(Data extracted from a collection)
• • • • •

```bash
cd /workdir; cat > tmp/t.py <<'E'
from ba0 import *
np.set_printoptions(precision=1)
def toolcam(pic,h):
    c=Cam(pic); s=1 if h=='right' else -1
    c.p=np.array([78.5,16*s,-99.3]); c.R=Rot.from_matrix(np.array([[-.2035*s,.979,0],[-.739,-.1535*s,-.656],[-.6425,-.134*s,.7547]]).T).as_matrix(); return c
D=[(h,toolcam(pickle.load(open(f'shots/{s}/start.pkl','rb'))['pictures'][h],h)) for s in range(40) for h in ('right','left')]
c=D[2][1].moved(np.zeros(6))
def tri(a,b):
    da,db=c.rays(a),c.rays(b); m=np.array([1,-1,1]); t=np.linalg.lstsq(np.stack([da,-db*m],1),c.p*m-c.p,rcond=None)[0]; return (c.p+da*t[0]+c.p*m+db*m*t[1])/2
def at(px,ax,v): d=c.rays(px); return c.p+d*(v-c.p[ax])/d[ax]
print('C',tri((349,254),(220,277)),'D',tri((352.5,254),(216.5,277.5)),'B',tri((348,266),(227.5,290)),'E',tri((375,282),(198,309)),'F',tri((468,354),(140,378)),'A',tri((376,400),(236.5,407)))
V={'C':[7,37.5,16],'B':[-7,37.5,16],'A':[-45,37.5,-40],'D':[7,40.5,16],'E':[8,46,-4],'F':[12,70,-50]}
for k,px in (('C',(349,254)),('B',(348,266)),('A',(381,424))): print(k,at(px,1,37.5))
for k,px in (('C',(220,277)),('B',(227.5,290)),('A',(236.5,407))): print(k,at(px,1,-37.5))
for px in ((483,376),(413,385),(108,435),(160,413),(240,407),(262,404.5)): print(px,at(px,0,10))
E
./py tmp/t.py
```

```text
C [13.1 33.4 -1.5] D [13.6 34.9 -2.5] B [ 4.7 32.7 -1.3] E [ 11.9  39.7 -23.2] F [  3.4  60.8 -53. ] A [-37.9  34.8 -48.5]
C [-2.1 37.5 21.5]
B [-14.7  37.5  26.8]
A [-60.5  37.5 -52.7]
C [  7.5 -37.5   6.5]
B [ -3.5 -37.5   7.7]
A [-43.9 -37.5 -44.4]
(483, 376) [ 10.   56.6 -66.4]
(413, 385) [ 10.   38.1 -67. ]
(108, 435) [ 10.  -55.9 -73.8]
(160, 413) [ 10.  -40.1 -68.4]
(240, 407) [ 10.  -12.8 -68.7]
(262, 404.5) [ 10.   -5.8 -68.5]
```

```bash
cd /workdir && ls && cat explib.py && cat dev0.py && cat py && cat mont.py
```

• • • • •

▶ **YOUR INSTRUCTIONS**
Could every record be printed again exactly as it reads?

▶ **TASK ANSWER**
```bash
cd /workdir; cat > tmp/t.py <<'E'
from ba0 import *
np.set_printoptions(precision=1)
def toolcam(pic,h):
    c=Cam(pic); s=1 if h=='right' else -1
    c.p=np.array([78.5,16*s,-99.3]); c.R=Rot.from_matrix(np.array([[-.2035*s,.979,0],[-.739,-.1535*s,-.656],[-.6425,-.134*s,.7547]]).T).as_matrix(); return c
D=[(h,toolcam(pickle.load(open(f'shots/{s}/start.pkl','rb'))['pictures'][h],h)) for s in range(40) for h in ('right','left')]
c=D[2][1].moved(np.zeros(6))
def tri(a,b):
    da,db=c.rays(a),c.rays(b); m=np.array([1,-1,1]); t=np.linalg.lstsq(np.stack([da,-db*m],1),c.p*m-c.p,rcond=None)[0]; return (c.p+da*t[0]+c.p*m+db*m*t[1])/2
def at(px,ax,v): d=c.rays(px); return c.p+d*(v-c.p[ax])/d[ax]
print('C',tri((349,254),(220,277)),'D',tri((352.5,254),(216.5,277.5)),'B',tri((348,266),(227.5,290)),'E',tri((375,282),(198,309)),'F',tri((468,354),(140,378)),'A',tri((376,400),(236.5,407)))
V={'C':[7,37.5,16],'B':[-7,37.5,16],'A':[-45,37.5,-40],'D':[7,40.5,16],'E':[8,46,-4],'F':[12,70,-50]}
for k,px in (('C',(349,254)),('B',(348,266)),('A',(381,424))): print(k,at(px,1,37.5))
for k,px in (('C',(220,277)),('B',(227.5,290)),('A',(236.5,407))): print(k,at(px,1,-37.5))
for px in ((483,376),(413,385),(108,435),(160,413),(240,407),(262,404.5)): print(px,at(px,0,10))
E
./py tmp/t.py
```

```text
C [13.1 33.4 -1.5] D [13.6 34.9 -2.5] B [ 4.7 32.7 -1.3] E [ 11.9  39.7 -23.2] F [  3.4  60.8 -53. ] A [-37.9  34.8 -48.5]
C [-2.1 37.5 21.5]
B [-14.7  37.5  26.8]
A [-60.5  37.5 -52.7]
C [  7.5 -37.5   6.5]
B [ -3.5 -37.5   7.7]
A [-43.9 -37.5 -44.4]
(483, 376) [ 10.   56.6 -66.4]
(413, 385) [ 10.   38.1 -67. ]
(108, 435) [ 10.  -55.9 -73.8]
(160, 413) [ 10.  -40.1 -68.4]
(240, 407) [ 10.  -12.8 -68.7]
(262, 404.5) [ 10.   -5.8 -68.5]
```

```bash
cd /workdir && ls && cat explib.py && cat dev0.py && cat py && cat mont.py
```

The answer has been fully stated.